Süddeutsche Zeitung

Unterhaching:Menschliches, Morde und Mystik im Hachinger Tal

Vor zehn Jahren haben sich Hobby-Autoren zum Hachinger Autorenkreis zusammengefunden. Ihre Geschichten sind schon einmal inspiriert vom Unterhachinger Gemeinderat.

Von Iris Hilberth, Unterhaching

"Weißt, jetzt ist meine Heldin leider gestorben. Ist ganz verzweifelt aus dem Haus gelaufen, die Augen blind von Tränen und direkt vor einen Lastwagen. Das war nicht geplant. Jetzt steh ich da und weiß nicht, wie ich ohne sie weiterschreiben soll. Dabei bin ich erst auf Seite 410."

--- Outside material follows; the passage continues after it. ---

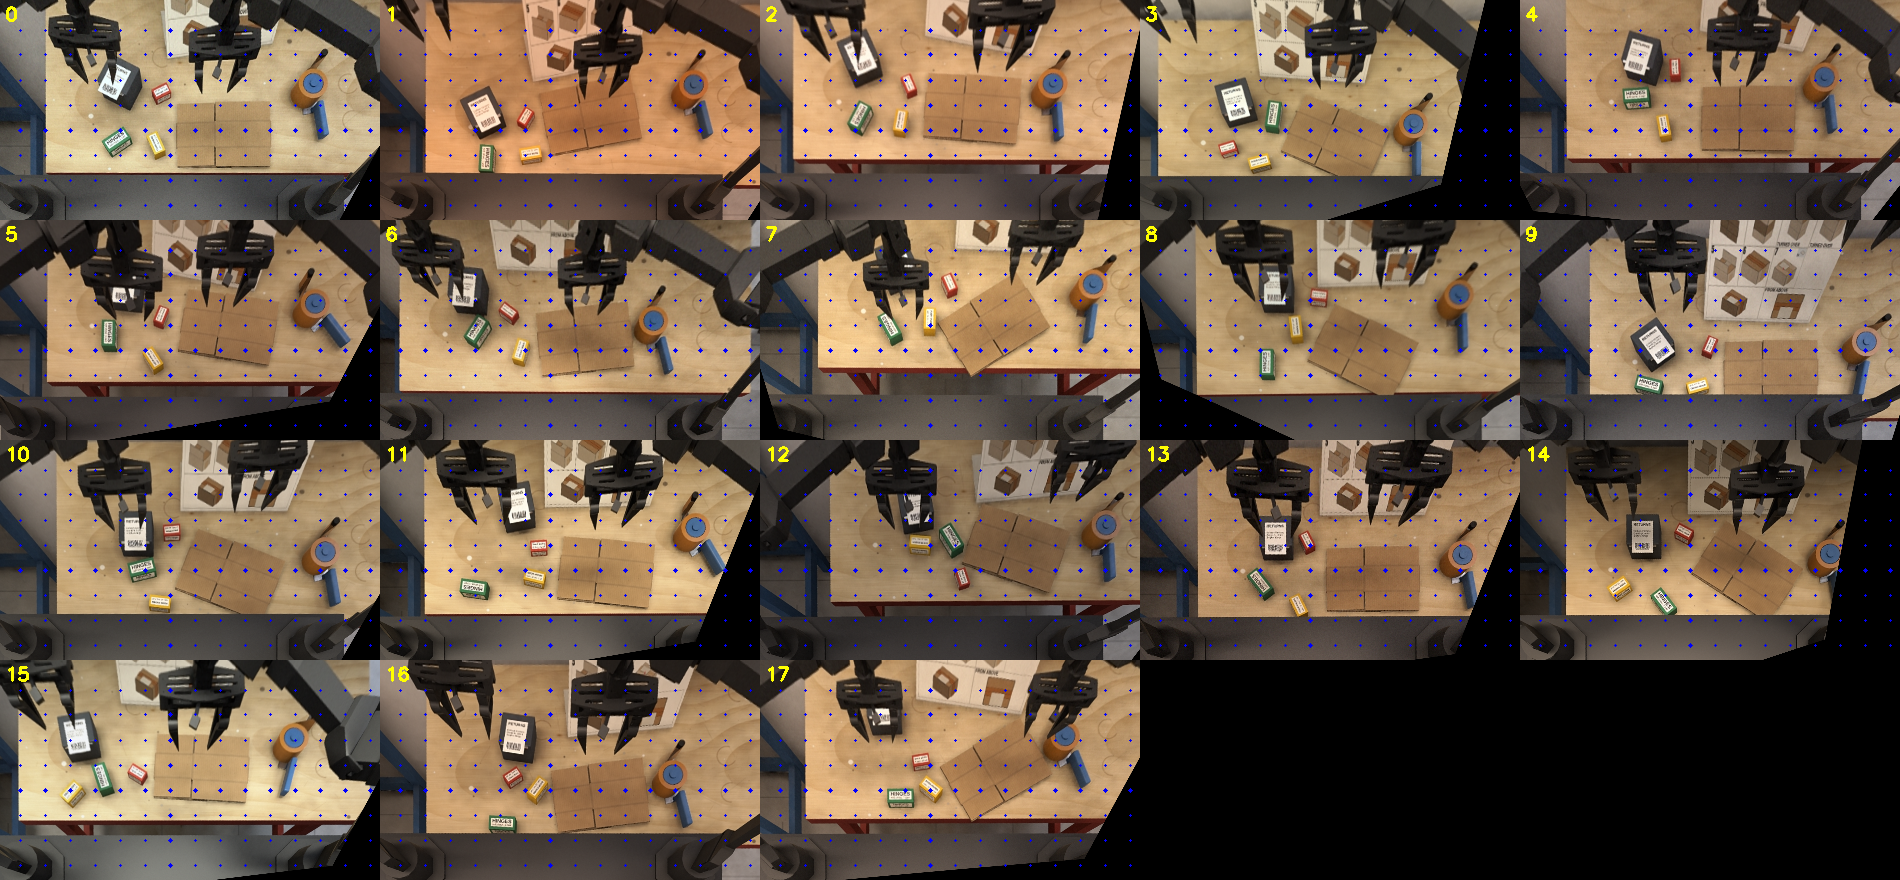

Ganz so viele Seiten hat Gertraud Schuberts jüngster Erzählband mit den 25 Kurzgeschichten über die "Haberletzerin" und ihren "Ingeniör" zwar nicht, doch man kann es sich gut vorstellen, dass Schubert genauso wie ihre Hauptfigur Minna zu Hause in Unterhaching am Computer sitzt und schreibt und schreibt. Etwas Lustiges vielleicht, etwas Spannendes, und ein bisschen skurril darf es auch sein. Vor allem sollte es unterhaltsamer sein als die Sitzungsvorlagen, die Schubert als Gemeinderätin der Grünen auf den Tisch bekommt. Obwohl? So manches Thema aus dem Rathaus findet man durchaus in ihren Erzählungen wieder, und in Unterhaching spielen sie sowieso.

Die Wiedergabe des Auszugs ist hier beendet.